Izzie - You may have heard that we get a whole new body on a cellular level every seven years. A fresh start? Yes please! Who cares how much you drank in your 20s, before long you’ll have a whole body with new cells and the damage should be written off - right? Wrong.

Your cells are the fundamental building blocks of your body. You have about 37 trillion of them and around 200 different types. The cells on the inner lens of your eyes have been there since you were a foetus, and the neurons on the outer layer of your brain, which plays a key role in memory, attention, and language to name a few, are never replaced.

However, some cells in other parts of your body do regrow. Your skin cells, for example, refresh every two to three weeks, whilst the cells that line your gut are constantly bombarded with acidic gastric juices so don’t last more than three days.

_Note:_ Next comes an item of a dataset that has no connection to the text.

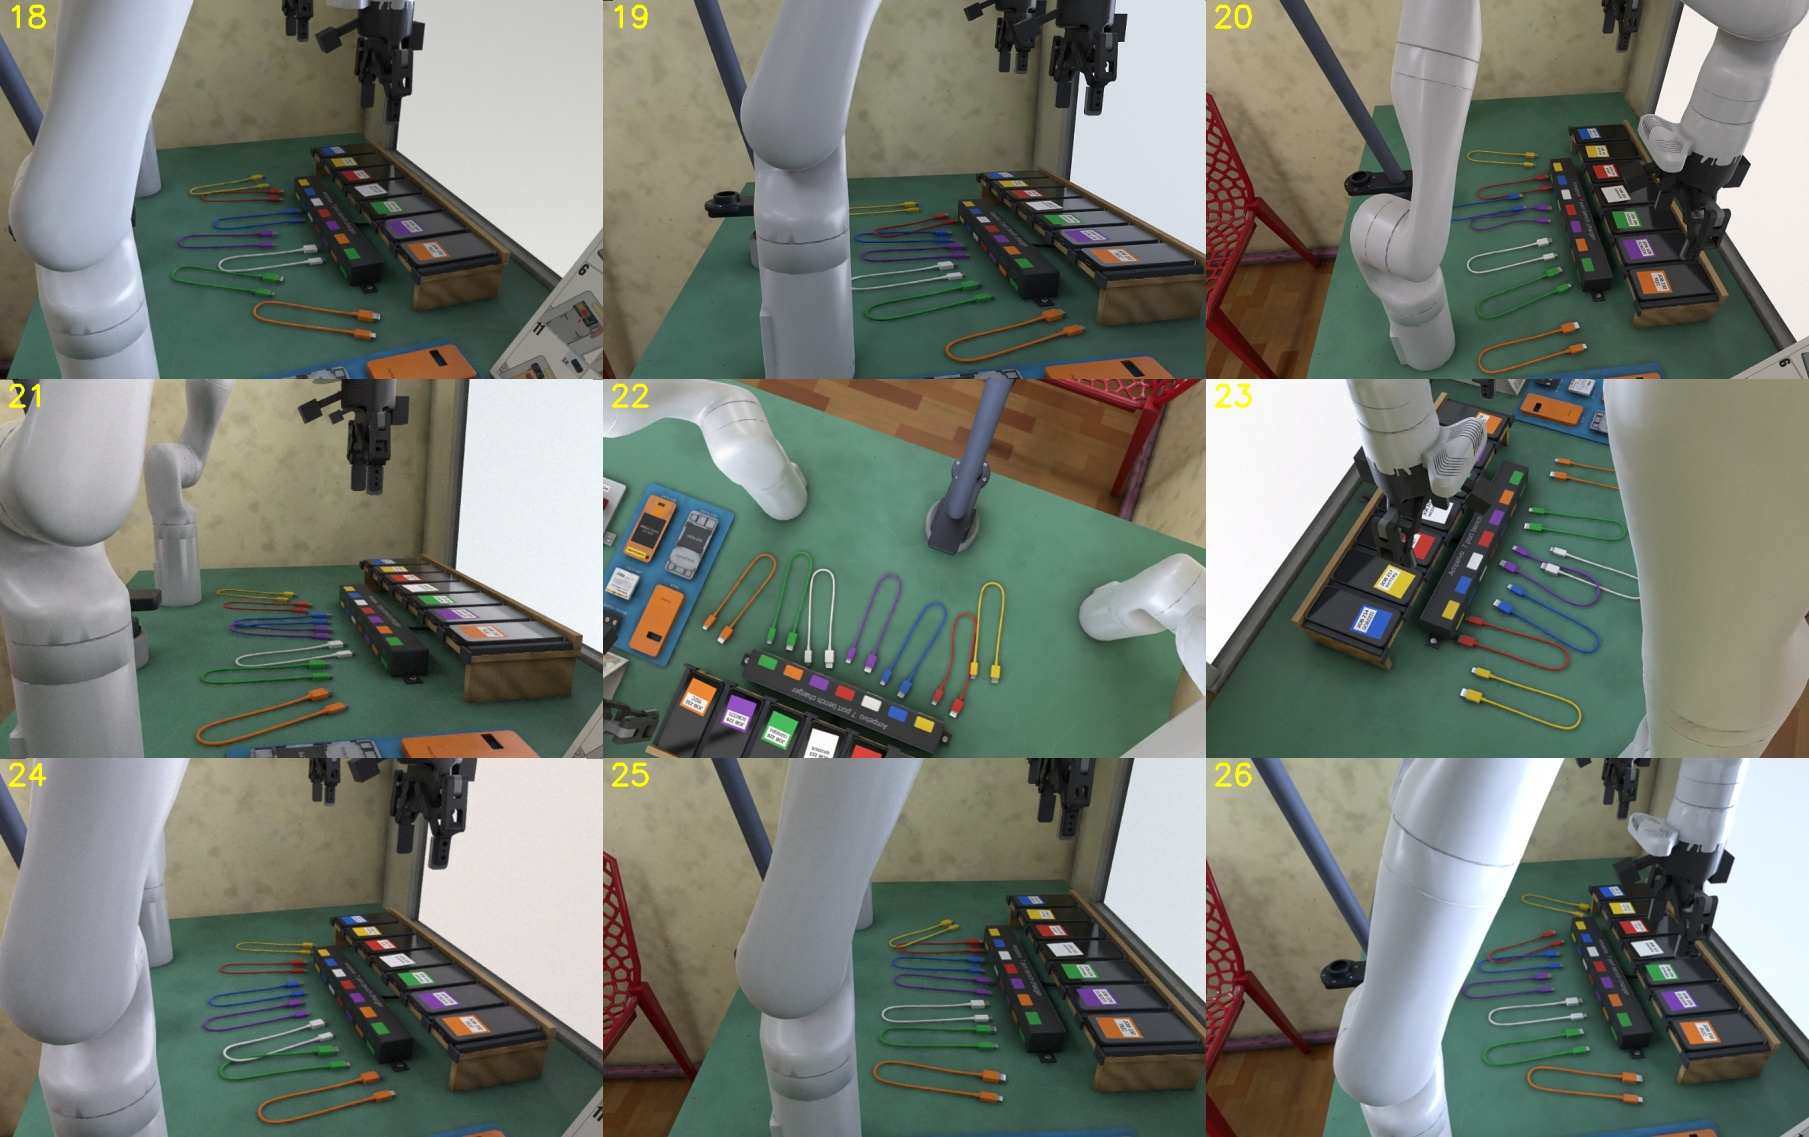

But how did we find out how long cells actually last in our body? The atmosphere naturally contains low levels of a radioactive form of carbon called carbon-14. But during the mid 1950s and early 1960s nuclear weapon tests released large amounts of additional carbon-14 into the atmosphere where it combined with oxygen to form carbon dioxide. Plants have been taking this in, we then eat the animals that eat the plants and hey presto… this radioactive carbon-14 has worked it’s way into the DNA of our cells too.

And because it happened at a very specific point in history, and we know how the levels of carbon-14 in the air have been changing since, scientists in Sweden have been able to use this so-called ‘carbon-14 bomb bump’ to work out how old the cells in different parts of our bodies are. Because cells that are being replaced will have new DNA and, hence, a more recent carbon-14 fingerprint than a cell made longer ago.

The scientists in Sweden found that the average cells in the intestines of an adult in their thirties were about 10 years old, and skeletal muscle cells were about 15 years old showing they’d been replaced several times since those individuals were born. The same tests carried out on brain cells, though, showed that they were as old as the individual, so they weren’t being replaced and if you lose them you won’t get them back.

So there we have it... while some cells do replace themselves over time, you’re pretty much stuck with the body you’ve got. So look after it.